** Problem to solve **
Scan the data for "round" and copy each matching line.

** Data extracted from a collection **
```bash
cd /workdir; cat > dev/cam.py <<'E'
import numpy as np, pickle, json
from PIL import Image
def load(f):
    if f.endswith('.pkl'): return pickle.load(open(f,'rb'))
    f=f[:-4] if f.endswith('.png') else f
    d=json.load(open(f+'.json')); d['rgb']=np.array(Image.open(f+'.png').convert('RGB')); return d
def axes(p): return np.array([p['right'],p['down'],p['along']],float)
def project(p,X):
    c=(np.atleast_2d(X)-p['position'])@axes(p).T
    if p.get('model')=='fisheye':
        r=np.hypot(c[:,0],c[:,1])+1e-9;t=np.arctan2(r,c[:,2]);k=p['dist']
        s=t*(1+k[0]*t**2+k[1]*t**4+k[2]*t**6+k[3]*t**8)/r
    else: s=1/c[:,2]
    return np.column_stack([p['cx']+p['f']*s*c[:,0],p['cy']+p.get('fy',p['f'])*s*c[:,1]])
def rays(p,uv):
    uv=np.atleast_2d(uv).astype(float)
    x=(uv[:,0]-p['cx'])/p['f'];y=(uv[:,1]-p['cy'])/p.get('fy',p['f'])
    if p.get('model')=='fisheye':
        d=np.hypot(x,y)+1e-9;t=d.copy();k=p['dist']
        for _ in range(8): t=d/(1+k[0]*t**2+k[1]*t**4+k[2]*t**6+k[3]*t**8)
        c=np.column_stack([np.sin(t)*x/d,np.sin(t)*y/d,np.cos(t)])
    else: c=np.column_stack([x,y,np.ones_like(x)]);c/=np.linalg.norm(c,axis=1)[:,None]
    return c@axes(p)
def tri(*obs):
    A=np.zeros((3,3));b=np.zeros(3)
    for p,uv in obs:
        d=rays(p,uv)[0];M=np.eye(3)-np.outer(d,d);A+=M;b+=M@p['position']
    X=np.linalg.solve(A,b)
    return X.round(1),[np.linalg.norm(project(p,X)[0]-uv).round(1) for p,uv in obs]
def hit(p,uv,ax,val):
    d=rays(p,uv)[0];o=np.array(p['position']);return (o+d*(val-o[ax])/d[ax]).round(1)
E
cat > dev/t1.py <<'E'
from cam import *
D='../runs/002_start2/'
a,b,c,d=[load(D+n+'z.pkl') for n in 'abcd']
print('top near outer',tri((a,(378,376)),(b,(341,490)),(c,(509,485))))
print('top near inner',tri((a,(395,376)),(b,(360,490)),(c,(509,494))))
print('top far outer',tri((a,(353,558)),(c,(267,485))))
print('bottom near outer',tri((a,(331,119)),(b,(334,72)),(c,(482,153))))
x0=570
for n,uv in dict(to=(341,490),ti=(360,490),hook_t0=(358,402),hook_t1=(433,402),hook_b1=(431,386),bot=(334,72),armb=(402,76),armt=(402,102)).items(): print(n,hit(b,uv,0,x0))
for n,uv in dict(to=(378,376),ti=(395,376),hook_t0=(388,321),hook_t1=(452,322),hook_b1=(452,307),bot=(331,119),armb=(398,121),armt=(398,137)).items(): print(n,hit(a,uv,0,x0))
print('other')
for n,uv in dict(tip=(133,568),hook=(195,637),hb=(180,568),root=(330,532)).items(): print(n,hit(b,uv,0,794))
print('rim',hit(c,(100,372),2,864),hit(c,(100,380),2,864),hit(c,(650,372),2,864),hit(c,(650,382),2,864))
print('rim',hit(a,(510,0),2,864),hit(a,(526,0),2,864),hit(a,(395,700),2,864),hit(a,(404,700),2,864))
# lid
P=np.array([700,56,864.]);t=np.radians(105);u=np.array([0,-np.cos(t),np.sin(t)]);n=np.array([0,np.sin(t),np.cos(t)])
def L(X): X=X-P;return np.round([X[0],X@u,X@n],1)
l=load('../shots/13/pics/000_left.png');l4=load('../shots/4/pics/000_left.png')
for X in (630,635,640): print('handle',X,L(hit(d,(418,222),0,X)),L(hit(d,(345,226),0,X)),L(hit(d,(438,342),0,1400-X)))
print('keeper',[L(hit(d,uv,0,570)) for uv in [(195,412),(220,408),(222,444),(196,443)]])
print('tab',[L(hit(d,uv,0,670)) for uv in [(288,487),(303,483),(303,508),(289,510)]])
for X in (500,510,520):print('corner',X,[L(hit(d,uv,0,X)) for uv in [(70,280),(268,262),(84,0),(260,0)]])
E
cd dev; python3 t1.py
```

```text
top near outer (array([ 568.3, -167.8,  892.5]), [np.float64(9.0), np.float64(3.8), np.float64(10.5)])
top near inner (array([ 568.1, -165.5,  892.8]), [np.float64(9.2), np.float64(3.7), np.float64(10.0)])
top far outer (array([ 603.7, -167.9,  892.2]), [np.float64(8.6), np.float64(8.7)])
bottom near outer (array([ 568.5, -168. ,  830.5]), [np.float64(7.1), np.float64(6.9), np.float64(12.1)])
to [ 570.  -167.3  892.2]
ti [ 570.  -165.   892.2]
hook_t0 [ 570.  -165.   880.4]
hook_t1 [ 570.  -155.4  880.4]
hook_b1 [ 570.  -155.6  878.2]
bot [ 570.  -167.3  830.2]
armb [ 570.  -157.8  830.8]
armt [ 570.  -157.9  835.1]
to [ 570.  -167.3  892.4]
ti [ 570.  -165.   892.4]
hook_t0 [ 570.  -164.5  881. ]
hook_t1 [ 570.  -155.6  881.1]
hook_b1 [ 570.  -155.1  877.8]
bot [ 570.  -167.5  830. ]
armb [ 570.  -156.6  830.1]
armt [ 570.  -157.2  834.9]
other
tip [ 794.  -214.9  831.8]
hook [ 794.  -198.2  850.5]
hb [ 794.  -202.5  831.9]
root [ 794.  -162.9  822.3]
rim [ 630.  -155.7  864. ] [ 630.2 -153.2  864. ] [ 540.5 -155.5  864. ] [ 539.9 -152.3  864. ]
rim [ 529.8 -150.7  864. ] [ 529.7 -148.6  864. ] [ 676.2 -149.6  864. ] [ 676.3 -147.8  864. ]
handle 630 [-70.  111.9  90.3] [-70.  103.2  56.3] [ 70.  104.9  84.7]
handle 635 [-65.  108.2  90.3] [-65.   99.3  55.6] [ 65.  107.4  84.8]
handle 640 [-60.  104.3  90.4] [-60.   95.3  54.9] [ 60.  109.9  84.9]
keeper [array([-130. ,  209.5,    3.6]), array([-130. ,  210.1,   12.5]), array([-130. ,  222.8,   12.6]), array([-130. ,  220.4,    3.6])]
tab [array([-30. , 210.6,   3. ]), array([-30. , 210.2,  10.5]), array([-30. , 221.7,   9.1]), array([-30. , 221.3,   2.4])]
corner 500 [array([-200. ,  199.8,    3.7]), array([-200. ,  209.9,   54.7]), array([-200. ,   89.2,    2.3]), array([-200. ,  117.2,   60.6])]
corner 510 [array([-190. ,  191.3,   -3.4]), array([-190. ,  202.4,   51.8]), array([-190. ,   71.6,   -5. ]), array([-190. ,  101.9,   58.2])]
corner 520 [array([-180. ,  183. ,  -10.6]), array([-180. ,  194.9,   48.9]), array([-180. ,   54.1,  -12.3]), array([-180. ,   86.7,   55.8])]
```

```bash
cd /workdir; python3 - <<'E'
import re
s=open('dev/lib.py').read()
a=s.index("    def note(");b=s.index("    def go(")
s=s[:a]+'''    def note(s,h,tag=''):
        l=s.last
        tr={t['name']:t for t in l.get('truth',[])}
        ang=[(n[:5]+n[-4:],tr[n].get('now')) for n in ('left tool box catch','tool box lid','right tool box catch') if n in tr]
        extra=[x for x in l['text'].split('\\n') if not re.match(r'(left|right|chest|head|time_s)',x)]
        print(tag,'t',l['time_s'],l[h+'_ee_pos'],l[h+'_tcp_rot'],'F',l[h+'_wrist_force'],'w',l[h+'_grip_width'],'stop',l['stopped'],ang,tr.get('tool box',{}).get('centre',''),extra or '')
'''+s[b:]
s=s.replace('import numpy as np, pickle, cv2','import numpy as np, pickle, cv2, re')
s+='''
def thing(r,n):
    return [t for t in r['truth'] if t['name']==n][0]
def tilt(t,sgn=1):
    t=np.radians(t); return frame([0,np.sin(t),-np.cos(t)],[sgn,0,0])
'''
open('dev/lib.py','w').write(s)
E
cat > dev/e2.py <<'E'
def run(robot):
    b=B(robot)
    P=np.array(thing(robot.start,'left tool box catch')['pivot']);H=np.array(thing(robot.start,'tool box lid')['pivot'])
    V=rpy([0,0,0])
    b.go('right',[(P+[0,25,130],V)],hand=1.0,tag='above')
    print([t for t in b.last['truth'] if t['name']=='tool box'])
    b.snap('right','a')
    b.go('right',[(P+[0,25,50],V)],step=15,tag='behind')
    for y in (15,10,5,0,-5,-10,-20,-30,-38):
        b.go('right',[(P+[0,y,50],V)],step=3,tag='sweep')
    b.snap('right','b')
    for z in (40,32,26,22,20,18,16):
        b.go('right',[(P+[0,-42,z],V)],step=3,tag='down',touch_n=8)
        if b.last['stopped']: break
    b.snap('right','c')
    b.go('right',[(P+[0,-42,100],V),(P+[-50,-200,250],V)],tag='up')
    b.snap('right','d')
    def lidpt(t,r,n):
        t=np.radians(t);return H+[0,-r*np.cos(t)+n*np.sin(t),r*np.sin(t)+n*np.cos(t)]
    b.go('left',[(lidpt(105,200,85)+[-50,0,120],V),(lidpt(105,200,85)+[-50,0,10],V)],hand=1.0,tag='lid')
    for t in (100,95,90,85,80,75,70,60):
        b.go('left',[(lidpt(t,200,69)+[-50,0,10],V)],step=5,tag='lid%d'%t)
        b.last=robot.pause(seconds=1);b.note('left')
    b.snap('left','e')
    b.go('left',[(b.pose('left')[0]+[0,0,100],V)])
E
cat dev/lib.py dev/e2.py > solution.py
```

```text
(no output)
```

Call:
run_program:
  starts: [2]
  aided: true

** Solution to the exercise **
    return X.round(1),[np.linalg.norm(project(p,X)[0]-uv).round(1) for p,uv in obs]
    d=rays(p,uv)[0];o=np.array(p['position']);return (o+d*(val-o[ax])/d[ax]).round(1)
def L(X): X=X-P;return np.round([X[0],X@u,X@n],1)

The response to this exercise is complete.